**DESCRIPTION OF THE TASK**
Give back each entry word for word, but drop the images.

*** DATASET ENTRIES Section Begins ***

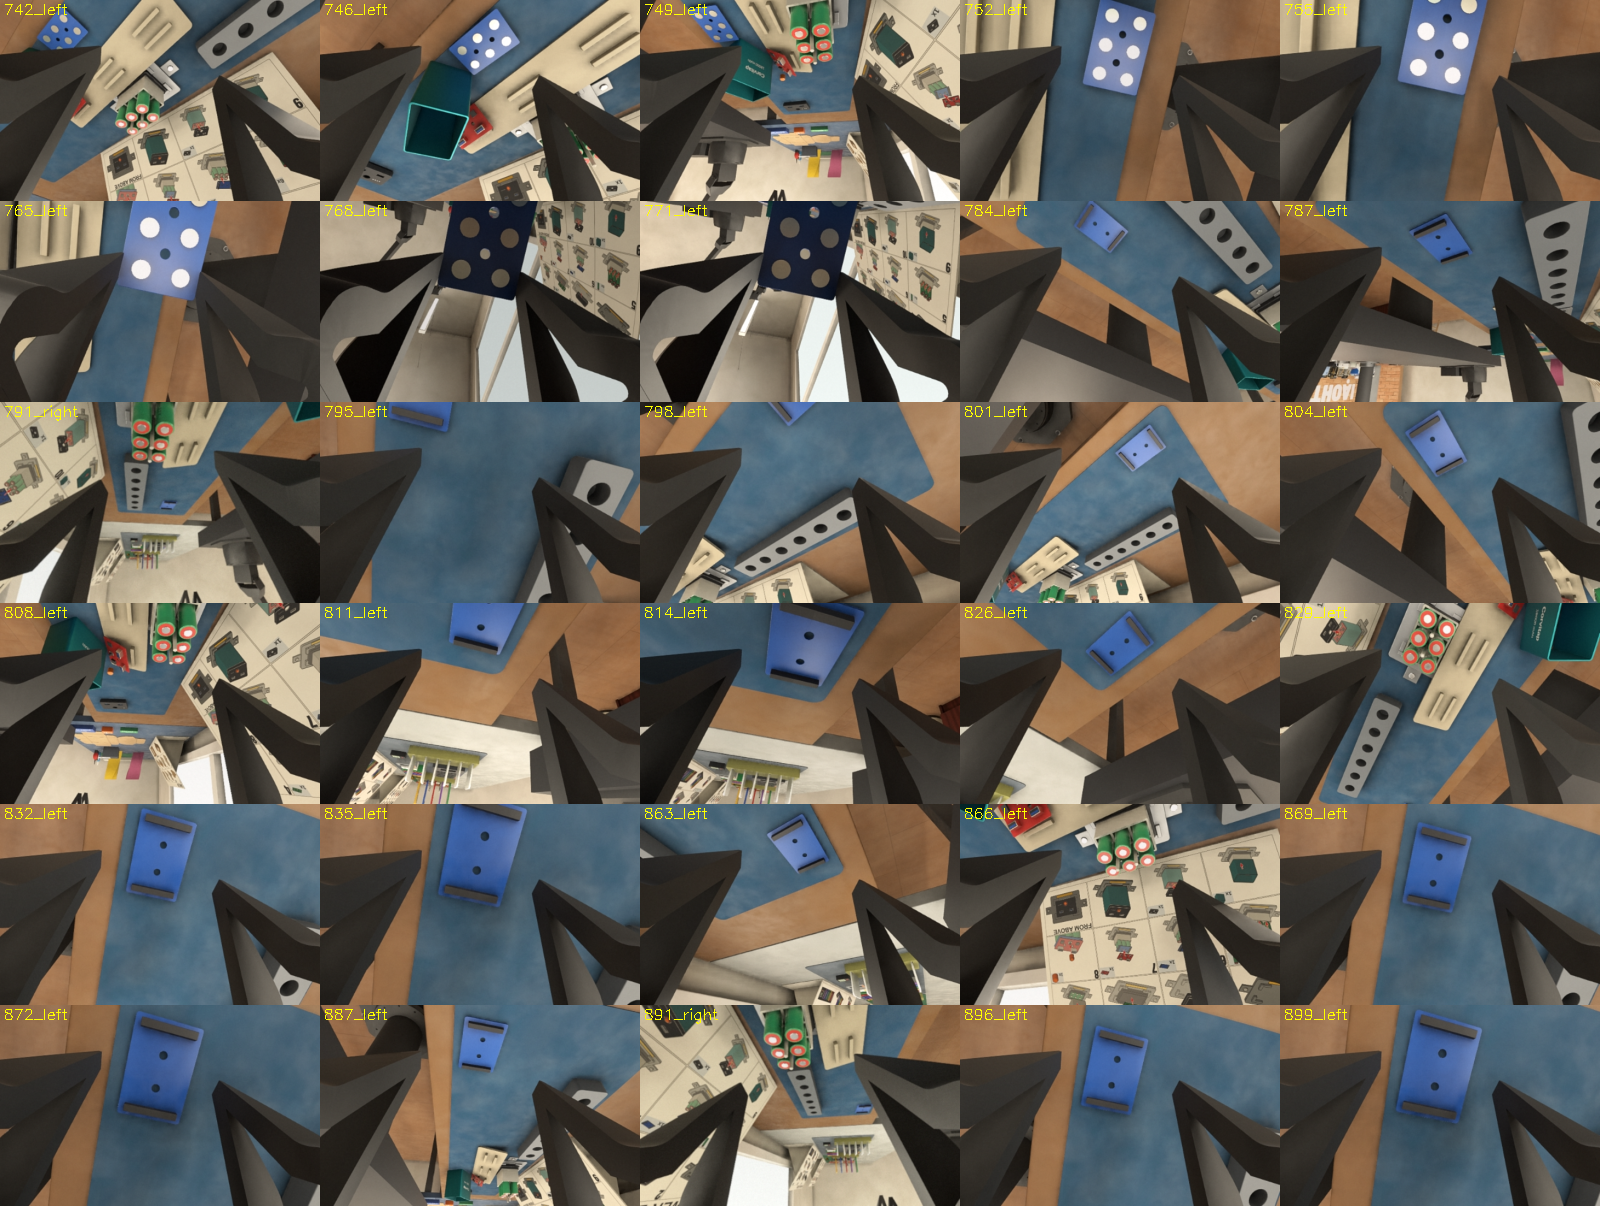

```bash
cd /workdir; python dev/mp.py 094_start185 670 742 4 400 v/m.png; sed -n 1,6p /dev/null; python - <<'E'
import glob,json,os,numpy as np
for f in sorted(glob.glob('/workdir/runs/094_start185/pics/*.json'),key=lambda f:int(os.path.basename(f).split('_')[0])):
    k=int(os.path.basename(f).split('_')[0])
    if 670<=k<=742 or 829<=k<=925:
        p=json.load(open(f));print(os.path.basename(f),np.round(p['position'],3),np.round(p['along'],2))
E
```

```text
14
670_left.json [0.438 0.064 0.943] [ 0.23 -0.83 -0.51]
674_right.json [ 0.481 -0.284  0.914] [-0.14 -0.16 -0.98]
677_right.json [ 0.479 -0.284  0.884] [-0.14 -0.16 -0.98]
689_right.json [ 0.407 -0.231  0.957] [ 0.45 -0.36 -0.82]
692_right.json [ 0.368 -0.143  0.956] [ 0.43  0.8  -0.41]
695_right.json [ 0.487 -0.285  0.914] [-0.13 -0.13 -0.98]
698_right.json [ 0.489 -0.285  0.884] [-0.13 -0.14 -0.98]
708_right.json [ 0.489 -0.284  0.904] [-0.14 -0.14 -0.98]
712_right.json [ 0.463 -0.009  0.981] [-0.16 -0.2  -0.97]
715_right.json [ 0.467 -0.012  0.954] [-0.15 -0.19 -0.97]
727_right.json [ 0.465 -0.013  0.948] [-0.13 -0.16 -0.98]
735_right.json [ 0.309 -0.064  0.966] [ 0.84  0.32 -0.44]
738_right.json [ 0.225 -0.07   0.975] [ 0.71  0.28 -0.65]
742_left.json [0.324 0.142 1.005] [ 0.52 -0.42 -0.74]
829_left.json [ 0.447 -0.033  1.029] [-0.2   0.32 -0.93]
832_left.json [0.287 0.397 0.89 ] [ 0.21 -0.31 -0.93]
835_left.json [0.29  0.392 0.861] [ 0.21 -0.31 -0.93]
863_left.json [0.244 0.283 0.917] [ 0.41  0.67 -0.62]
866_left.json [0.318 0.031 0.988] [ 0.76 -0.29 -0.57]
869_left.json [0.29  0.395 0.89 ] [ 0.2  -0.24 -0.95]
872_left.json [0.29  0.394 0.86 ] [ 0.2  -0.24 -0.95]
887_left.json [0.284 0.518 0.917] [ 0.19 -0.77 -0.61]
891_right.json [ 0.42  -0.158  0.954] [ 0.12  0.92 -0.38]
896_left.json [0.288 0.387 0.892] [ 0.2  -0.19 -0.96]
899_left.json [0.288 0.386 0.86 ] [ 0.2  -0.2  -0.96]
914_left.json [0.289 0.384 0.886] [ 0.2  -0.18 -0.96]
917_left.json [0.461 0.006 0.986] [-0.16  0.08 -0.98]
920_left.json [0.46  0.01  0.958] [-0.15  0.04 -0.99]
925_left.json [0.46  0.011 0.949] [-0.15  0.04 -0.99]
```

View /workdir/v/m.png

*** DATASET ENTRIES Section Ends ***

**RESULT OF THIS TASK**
```bash
cd /workdir; python dev/mp.py 094_start185 670 742 4 400 v/m.png; sed -n 1,6p /dev/null; python - <<'E'
import glob,json,os,numpy as np
for f in sorted(glob.glob('/workdir/runs/094_start185/pics/*.json'),key=lambda f:int(os.path.basename(f).split('_')[0])):
    k=int(os.path.basename(f).split('_')[0])
    if 670<=k<=742 or 829<=k<=925:
        p=json.load(open(f));print(os.path.basename(f),np.round(p['position'],3),np.round(p['along'],2))
E
```

```text
14
670_left.json [0.438 0.064 0.943] [ 0.23 -0.83 -0.51]
674_right.json [ 0.481 -0.284  0.914] [-0.14 -0.16 -0.98]
677_right.json [ 0.479 -0.284  0.884] [-0.14 -0.16 -0.98]
689_right.json [ 0.407 -0.231  0.957] [ 0.45 -0.36 -0.82]
692_right.json [ 0.368 -0.143  0.956] [ 0.43  0.8  -0.41]
695_right.json [ 0.487 -0.285  0.914] [-0.13 -0.13 -0.98]
698_right.json [ 0.489 -0.285  0.884] [-0.13 -0.14 -0.98]
708_right.json [ 0.489 -0.284  0.904] [-0.14 -0.14 -0.98]
712_right.json [ 0.463 -0.009  0.981] [-0.16 -0.2  -0.97]
715_right.json [ 0.467 -0.012  0.954] [-0.15 -0.19 -0.97]
727_right.json [ 0.465 -0.013  0.948] [-0.13 -0.16 -0.98]
735_right.json [ 0.309 -0.064  0.966] [ 0.84  0.32 -0.44]
738_right.json [ 0.225 -0.07   0.975] [ 0.71  0.28 -0.65]
742_left.json [0.324 0.142 1.005] [ 0.52 -0.42 -0.74]
829_left.json [ 0.447 -0.033  1.029] [-0.2   0.32 -0.93]
832_left.json [0.287 0.397 0.89 ] [ 0.21 -0.31 -0.93]
835_left.json [0.29  0.392 0.861] [ 0.21 -0.31 -0.93]
863_left.json [0.244 0.283 0.917] [ 0.41  0.67 -0.62]
866_left.json [0.318 0.031 0.988] [ 0.76 -0.29 -0.57]
869_left.json [0.29  0.395 0.89 ] [ 0.2  -0.24 -0.95]
872_left.json [0.29  0.394 0.86 ] [ 0.2  -0.24 -0.95]
887_left.json [0.284 0.518 0.917] [ 0.19 -0.77 -0.61]
891_right.json [ 0.42  -0.158  0.954] [ 0.12  0.92 -0.38]
896_left.json [0.288 0.387 0.892] [ 0.2  -0.19 -0.96]
899_left.json [0.288 0.386 0.86 ] [ 0.2  -0.2  -0.96]
914_left.json [0.289 0.384 0.886] [ 0.2  -0.18 -0.96]
917_left.json [0.461 0.006 0.986] [-0.16  0.08 -0.98]
920_left.json [0.46  0.01  0.958] [-0.15  0.04 -0.99]
925_left.json [0.46  0.011 0.949] [-0.15  0.04 -0.99]
```

View /workdir/v/m.png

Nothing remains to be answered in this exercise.